Corriere della Sera, 17 aprile 2022
Stati Uniti, più trivelle contro la crisi
La guerra in Ucraina spinge Joe Biden ad accantonare una delle sue promesse elettorali: «Basta con le trivelle nelle terre di proprietà federale». Ora la Casa Bianca deve fronteggiare una possibile e imprevista crisi energetica. Serve più petrolio, più gas. Domani, lunedì 18 aprile, l’Amministrazione metterà all’asta le licenze per le esplorazioni petrolifere in 144 mila acri, pari a circa 586 chilometri quadrati di territorio federale, distribuiti tra nove Stati. In un primo momento sembrava che il piano prevedesse un’estensione molto più ampia, intorno ai 3.500- 4 mila chilometri quadrati. Confermato, invece, l’aumento delle «royalties» che le compagnie petrolifere dovranno versare alle casse di Washington. La percentuale era ferma da quasi cento anni al 12,5 %; ora salirà al 18,75%.
Nelle ultime settimane i repubblicani hanno esercitato forti pressioni, perché Biden rilasciasse nuove licenze. Ma ancora l’8 marzo scorso, il presidente aveva respinto pubblicamente la richiesta, facendo notare che le grandi corporation avevano già a disposizione «novemila permessi» per avviare le perforazioni.
Costo e opportunità
Estrarre un barile di petrolio negli Usa costa 70 dollari. Oggi i prezzi giustificano la spesa
In effetti lo scenario è piuttosto intricato. Il 90% della produzione nazionale proviene da campi di proprietà privata. Solo il 10%, dunque, fa capo al governo Usa: sono 24 milioni di acri, oltre 97 mila chilometri quadrati. Negli anni, come ricordato da Biden, Washington ha approvato 9.173 permessi per cercare petrolio e gas. Ma, stando agli ultimi dati di fine 2021, almeno la metà di questo immenso spazio non è stato utilizzato. Per quale motivo? Il più importante chiama in causa i costi. Estrarre un barile di petrolio negli Stati Uniti comporta un esborso di 70 dollari per il produttore. Una soglia decisamente più alta rispetto alle medie internazionali.

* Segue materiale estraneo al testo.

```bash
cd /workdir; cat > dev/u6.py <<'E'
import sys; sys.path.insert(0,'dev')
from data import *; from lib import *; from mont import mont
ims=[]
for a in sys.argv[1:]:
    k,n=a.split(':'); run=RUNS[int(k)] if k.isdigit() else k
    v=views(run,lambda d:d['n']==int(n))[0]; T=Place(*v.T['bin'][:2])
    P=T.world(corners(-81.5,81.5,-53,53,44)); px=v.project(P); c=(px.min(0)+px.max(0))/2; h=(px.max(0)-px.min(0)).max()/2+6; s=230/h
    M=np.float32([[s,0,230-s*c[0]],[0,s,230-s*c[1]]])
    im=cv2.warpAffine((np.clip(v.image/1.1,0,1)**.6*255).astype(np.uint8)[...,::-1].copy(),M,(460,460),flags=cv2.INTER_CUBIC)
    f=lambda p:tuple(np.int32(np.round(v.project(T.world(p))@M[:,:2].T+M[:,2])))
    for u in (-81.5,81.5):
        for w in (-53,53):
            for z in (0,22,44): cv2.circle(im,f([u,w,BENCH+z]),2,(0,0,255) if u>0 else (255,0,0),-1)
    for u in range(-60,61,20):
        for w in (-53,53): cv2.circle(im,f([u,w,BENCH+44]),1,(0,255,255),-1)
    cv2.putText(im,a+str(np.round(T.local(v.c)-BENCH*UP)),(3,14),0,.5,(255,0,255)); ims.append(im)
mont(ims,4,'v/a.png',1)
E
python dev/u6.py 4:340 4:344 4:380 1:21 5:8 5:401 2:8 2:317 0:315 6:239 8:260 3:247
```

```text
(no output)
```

In Arabia Saudita, giusto per fare un esempio, l’incidenza per barile è pari a 10 dollari.
Dal 2015 al 2021 la quotazione media del petrolio è stata sempre più o meno nettamente inferiore a 70 dollari. Le grandi corporation americane, quindi, non hanno avuto incentivi a investire in altri pozzi. Adesso il prezzo del greggio si aggira sui 100 dollari e il quadro delle convenienze economiche potrebbe cambiare, specie se i Paesi europei e quelli asiatici confermeranno anche nei prossimi anni l’impegno a ridurre o eliminare la dipendenza dagli idrocarburi russi. In ogni caso, si stima che bisognerà aspettare almeno un anno prima che le nuove licenze portino a un aumento dell’offerta. I margini dei profitti aziendali saranno erosi dall’aumento delle «royalties», mentre il Tesoro Usa conta di migliorare gli incassi che lo scorso anno sono stati pari a 5,5 miliardi di dollari.
Biden, però, dovrà fronteggiare le proteste degli ambientalisti, rilanciate dalla sinistra del partito democratico. Il presidente americano aveva messo in cima alle priorità il contrasto al «climate change», promuovendo un piano di grandi investimenti, il «Build back better» per favorire anche la riconversione energetica. Non è riuscito a farlo approvare, almeno finora, per l’ostruzionismo di Joe Manchin e Kyrsten Sinema, senatori legati alle lobby dei combustibili fossili. Ora le cose sono cambiate al punto che Biden ha rivendicato: «durante il mio primo anno di presidenza gli Usa hanno prodotto più petrolio rispetto a quanto accaduto nello stesso periodo con il mio predecessore».